How To Invest (for beginners)

Ever wondered how you can make your money work for you? Investing! Yes...investing is a best and a great way to make your money work for you. You just have to learn how and here we will help you with that.

1.Build your safety net first!

Creating an emergency fund that can acquire atleast 3 months/6 months will help you
when you are in need of cash like taking risks with your money confidently because you will have something to fall on.
This will even make you a bolder investor and gain motivation on investing more often. A safety-net is a great start.

  • You have to make sure your safety-net is liquidative and easily accessible.
  • You should not use this money to go to the movies or go out with friends, This money will cover
    expenses such as food, electricity, water and school fees for children (if you have them).

2.Learn about stocks.

A stock is a share of ownership in a business, a stock itself is a claim on what the company owns-it's assets and earnings.

If you buy a stock from a company, you make yourself a part-owner of a business and in this case you can earn dividends from the business.
If the company is doing well, stocks gain value and get expensive but when the company is not doing well, the stocks lose value and prices drop.

3.Understand bonds.

When you buy a bond, you are essentially lending someone money.

  • Here is an example: You buy a 3 year bond from the municipality for $5000 with an interest rate of 2% then you lend $5000 to a company for 5 years each year the company pays you interest of 3% of $5000, after 5 years the company payedyou back your $5000 with a profit of $1,500.
  • The longer term you lend, the higher the interest rates and you can have more profits.
  • Keep in mind that:
    The higher the risks, the higher the returns.


    4.Learn how to invest in property.

    Investing in real estate is very risky but lucrative proposition.
    You can choose how you want to play a role- by being a landlord and renting the house or flip houses that are undervalued and give them value and sell it as quickly as possible.
    This is a profitable industry for some but it has a lot of risks.

    It is not the type of investment that is appropriate for a person without patience because it requires long-term investments goals and it is unpredictable.

    5.Buy low, Sell high.

    If you want to invest smart, You have to buy low and sell high. This strategy is used by most investors and its still working very well in most cases and you have to know these points when investing:

    • Before investing, you have to know when the company stock is undervalued by looking at its P/E ratio, earning growth, profit margins and dividends yield instead of watching YouTube videos on which stocks to buy.
    • The price-to-earnings ratio is a most common way to see if the company stock is undervalued or not. It simply divides a company share price by its earnings. For example, if Company X is trading at $5 per share, with earnings of $1 per share, its price-to-earnings ratio is 5. That is to say, the company is trading at five times its earnings. The lower this figure, the more undervalued the company may be. Typical P/E ratios range between 15 and 20, although ratios outside that range are not uncommon. Use P/E ratios as only one of many indications of a stock's worth.
    • Always compare the company with its peers and analyse which of the company has a better profit margins, projected earnings and a lower P/E ratios.
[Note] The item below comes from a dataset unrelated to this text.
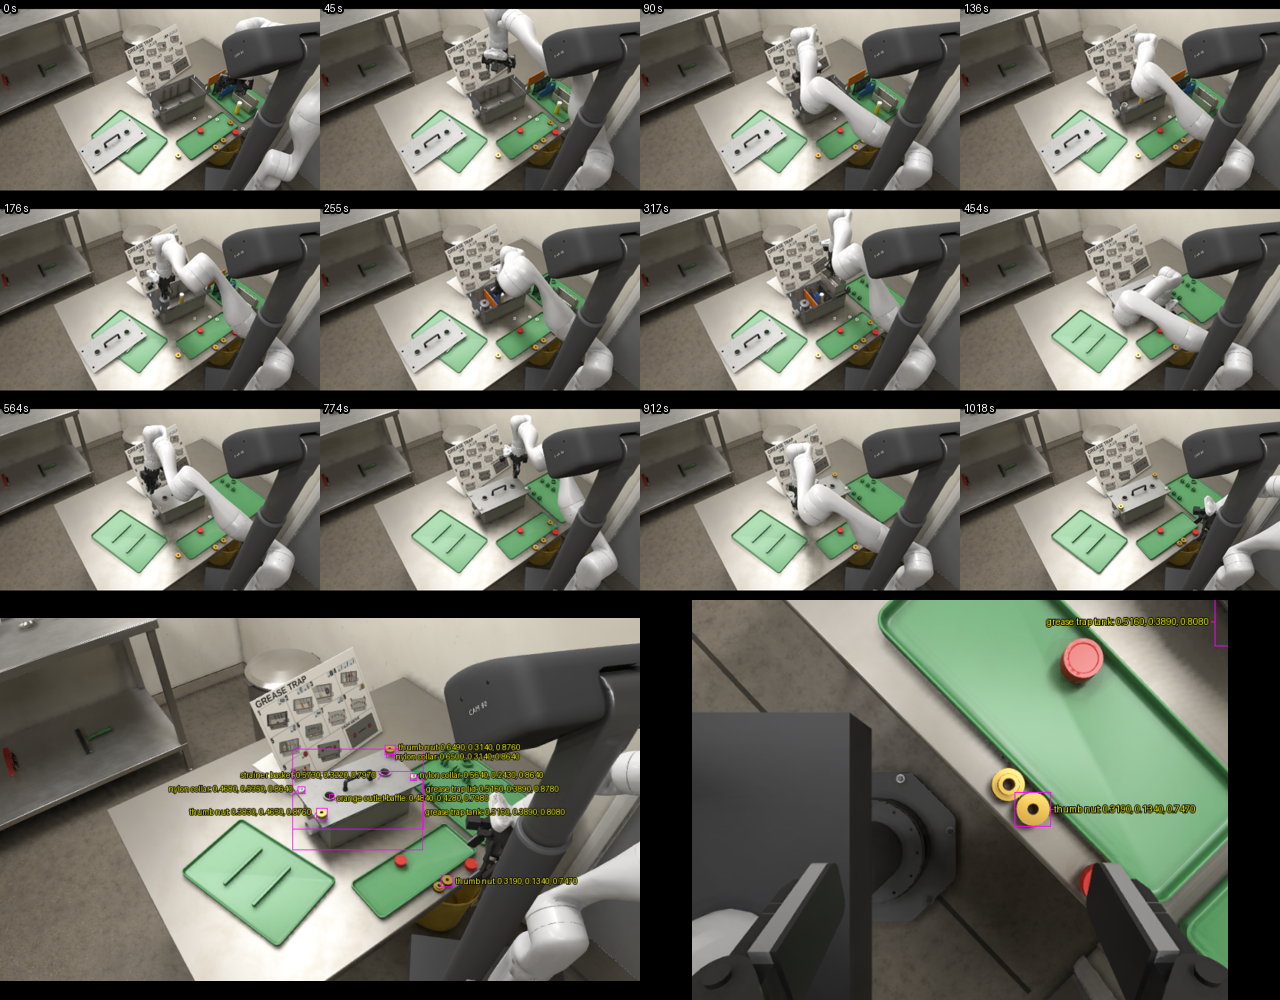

That can be a great buy!

    6.Invest in company's that you understand.

    Investing in companies that you already know gives you a right vision of where you will see that company in the next 5 years. This will help you better understand the company's revenue and its success.
    This can increase your chances of being successful as long as you don't put all your money in one basket...keep in mind that you have to diversify to avoid risks.

    7.Don't buy or sell with your emotions.

    Fear of loss can prove to be a poor reason to dumb a stock. This can even affect your success in a long run or you can end up not being successful at all. To be successful you have to conquer your fear and start doing, Losing doesn't mean you don't have to try again. Consistency is a key when it comes to investing.

    8.Diversify.

    One of the most important things when it comes to investing is to invest in different companies to avoid risks of losing all your money at the same time. This will balance your portfolio from being a disaster.

    9.Invest for the long run.

    When you are sure about investing, you have to focus on long-term investments and have patience because it takes time to build wealth. You should hold your stocks until the value is high enough to sell and get more returns or keep on holding and build your wealth.

    10.Consider on finding a financial advisor.

    It could be useful to have a financial advisor that will help you make professional decisions regarding investing or invest for you. Financial advisors can be handy by keeping your money safe and guide you through the way.

    11.Re-examine your investment goals and strategies.

    When you are young, and saving for retirement it would be appropriate to focus more on stocks rather than bonds because you still have time to go through failure and recover and gain better benefits for your investments in the long run.

    When you are about to retire, your portfolio should rather have more bonds than stocks because you can't afford to lose more money which you won't be able to recover in a short-term.